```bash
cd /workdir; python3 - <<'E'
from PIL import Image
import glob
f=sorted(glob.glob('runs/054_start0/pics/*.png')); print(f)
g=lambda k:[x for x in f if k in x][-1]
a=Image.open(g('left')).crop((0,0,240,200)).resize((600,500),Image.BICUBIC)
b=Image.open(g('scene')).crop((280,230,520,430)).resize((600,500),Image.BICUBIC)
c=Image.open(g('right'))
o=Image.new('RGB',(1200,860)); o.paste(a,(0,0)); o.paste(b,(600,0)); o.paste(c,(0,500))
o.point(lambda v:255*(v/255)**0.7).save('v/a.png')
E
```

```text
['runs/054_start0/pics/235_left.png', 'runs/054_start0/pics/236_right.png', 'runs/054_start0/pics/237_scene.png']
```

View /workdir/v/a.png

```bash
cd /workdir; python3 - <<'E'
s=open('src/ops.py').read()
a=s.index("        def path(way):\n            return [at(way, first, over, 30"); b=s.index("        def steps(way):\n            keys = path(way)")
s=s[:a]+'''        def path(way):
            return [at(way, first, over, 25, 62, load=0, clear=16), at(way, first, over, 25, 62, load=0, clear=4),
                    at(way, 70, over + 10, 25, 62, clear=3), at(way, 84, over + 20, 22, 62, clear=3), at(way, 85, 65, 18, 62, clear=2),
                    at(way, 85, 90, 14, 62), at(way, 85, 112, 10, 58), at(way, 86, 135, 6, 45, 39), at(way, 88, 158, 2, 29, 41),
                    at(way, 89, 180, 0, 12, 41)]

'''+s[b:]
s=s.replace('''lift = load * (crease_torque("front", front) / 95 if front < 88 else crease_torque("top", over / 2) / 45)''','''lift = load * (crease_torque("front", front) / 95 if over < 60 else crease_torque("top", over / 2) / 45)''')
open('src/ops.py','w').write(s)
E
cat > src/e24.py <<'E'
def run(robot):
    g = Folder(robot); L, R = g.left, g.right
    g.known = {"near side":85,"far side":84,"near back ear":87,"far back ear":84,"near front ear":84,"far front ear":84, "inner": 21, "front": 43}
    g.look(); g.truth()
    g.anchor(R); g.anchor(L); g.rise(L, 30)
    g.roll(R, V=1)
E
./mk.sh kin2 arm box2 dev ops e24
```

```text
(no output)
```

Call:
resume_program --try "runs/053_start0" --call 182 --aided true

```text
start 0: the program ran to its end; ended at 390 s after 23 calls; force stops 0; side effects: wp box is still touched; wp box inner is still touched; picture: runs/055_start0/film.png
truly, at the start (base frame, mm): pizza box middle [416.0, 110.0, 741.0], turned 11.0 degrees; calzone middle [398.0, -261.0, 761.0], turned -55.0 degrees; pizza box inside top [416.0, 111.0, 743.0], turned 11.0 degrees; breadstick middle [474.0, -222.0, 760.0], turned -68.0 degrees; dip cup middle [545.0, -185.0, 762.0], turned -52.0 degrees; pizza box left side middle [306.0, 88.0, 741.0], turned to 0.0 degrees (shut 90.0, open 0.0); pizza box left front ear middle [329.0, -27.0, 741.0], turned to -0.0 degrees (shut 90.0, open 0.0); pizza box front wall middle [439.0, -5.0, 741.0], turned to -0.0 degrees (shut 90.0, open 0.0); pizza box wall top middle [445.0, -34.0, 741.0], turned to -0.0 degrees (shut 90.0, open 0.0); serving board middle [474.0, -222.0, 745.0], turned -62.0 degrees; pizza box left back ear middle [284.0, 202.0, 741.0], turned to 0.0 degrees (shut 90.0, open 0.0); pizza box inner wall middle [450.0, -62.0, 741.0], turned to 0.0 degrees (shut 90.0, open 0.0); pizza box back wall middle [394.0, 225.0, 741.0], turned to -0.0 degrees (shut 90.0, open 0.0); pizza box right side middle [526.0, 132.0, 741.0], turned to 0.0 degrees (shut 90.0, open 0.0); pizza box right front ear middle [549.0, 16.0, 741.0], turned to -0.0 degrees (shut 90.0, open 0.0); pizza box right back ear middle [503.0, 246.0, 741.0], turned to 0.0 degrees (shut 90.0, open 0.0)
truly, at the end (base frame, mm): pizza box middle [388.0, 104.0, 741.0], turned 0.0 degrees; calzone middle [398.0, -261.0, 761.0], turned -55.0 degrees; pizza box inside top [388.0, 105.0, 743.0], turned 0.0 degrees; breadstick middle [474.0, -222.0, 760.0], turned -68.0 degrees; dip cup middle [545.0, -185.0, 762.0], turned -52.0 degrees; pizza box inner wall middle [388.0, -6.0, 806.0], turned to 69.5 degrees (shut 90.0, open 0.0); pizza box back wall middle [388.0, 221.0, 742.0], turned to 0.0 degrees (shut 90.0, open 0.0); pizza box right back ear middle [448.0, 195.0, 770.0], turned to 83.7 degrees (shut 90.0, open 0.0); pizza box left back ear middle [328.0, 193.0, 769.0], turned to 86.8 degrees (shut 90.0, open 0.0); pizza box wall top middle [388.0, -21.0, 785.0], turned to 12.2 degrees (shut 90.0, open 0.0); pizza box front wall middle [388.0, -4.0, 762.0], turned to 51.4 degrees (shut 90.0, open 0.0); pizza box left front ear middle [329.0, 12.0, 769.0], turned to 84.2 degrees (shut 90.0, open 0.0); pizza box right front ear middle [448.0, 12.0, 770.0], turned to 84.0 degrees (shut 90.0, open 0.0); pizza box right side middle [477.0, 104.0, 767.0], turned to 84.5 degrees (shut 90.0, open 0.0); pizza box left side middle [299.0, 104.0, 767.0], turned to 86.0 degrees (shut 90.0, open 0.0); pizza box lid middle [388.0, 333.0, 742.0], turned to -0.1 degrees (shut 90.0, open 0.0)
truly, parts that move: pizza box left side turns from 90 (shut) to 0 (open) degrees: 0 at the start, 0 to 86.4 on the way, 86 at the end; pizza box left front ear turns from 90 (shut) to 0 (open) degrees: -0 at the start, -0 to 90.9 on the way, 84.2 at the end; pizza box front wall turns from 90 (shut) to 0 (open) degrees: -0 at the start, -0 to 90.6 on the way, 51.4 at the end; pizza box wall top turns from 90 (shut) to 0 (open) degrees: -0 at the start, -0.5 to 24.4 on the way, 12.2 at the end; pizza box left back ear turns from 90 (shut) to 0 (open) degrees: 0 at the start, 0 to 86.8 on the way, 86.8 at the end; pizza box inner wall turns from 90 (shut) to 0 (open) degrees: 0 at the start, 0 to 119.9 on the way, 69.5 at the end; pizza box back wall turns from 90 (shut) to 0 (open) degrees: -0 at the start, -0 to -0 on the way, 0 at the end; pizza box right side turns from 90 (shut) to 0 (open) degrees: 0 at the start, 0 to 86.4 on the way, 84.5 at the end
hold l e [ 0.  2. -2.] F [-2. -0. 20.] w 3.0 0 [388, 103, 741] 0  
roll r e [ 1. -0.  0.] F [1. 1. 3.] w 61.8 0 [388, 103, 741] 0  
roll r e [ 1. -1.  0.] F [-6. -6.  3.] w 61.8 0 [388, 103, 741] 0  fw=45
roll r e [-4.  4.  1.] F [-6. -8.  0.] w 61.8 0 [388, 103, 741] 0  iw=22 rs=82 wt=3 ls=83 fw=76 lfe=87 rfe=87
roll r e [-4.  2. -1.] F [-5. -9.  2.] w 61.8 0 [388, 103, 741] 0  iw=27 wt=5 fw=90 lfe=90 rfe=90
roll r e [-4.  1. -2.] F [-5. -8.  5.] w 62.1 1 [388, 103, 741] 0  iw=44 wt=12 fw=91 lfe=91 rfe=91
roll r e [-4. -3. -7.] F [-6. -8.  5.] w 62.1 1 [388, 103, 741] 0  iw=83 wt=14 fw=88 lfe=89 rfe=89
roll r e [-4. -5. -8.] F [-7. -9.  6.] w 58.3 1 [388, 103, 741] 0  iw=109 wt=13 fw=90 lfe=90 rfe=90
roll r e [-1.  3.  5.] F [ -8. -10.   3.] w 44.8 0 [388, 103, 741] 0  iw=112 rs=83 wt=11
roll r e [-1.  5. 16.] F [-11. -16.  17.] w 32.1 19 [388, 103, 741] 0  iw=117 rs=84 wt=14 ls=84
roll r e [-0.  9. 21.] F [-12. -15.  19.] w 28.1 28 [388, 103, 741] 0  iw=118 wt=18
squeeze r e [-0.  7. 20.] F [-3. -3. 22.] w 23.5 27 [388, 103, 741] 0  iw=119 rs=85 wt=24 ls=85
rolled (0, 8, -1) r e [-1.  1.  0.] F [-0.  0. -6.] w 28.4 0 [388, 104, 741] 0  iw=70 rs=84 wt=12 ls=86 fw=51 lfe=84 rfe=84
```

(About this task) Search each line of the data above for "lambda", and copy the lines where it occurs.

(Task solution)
g=lambda k:[x for x in f if k in x][-1]
o.point(lambda v:255*(v/255)**0.7).save('v/a.png')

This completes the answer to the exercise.